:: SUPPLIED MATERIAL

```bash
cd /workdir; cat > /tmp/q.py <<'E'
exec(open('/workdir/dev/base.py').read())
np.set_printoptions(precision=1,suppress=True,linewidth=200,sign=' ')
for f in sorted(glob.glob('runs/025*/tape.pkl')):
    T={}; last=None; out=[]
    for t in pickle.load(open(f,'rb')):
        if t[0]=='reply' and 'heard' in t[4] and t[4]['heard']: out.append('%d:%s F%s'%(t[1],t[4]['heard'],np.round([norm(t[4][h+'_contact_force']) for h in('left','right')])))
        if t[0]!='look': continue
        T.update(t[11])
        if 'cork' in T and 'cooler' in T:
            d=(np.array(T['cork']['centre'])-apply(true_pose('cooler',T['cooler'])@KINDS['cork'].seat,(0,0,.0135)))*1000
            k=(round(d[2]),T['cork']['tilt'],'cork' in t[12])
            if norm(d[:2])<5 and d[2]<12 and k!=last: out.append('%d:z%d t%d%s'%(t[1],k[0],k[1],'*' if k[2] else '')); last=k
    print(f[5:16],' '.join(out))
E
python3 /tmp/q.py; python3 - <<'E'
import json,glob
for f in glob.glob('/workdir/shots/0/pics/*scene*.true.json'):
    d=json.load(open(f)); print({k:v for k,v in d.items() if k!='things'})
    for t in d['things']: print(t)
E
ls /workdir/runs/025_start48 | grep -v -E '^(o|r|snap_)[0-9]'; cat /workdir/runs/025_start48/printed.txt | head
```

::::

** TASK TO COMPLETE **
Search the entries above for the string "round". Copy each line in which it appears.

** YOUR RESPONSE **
        if t[0]=='reply' and 'heard' in t[4] and t[4]['heard']: out.append('%d:%s F%s'%(t[1],t[4]['heard'],np.round([norm(t[4][h+'_contact_force']) for h in('left','right')])))
            k=(round(d[2]),T['cork']['tilt'],'cork' in t[12])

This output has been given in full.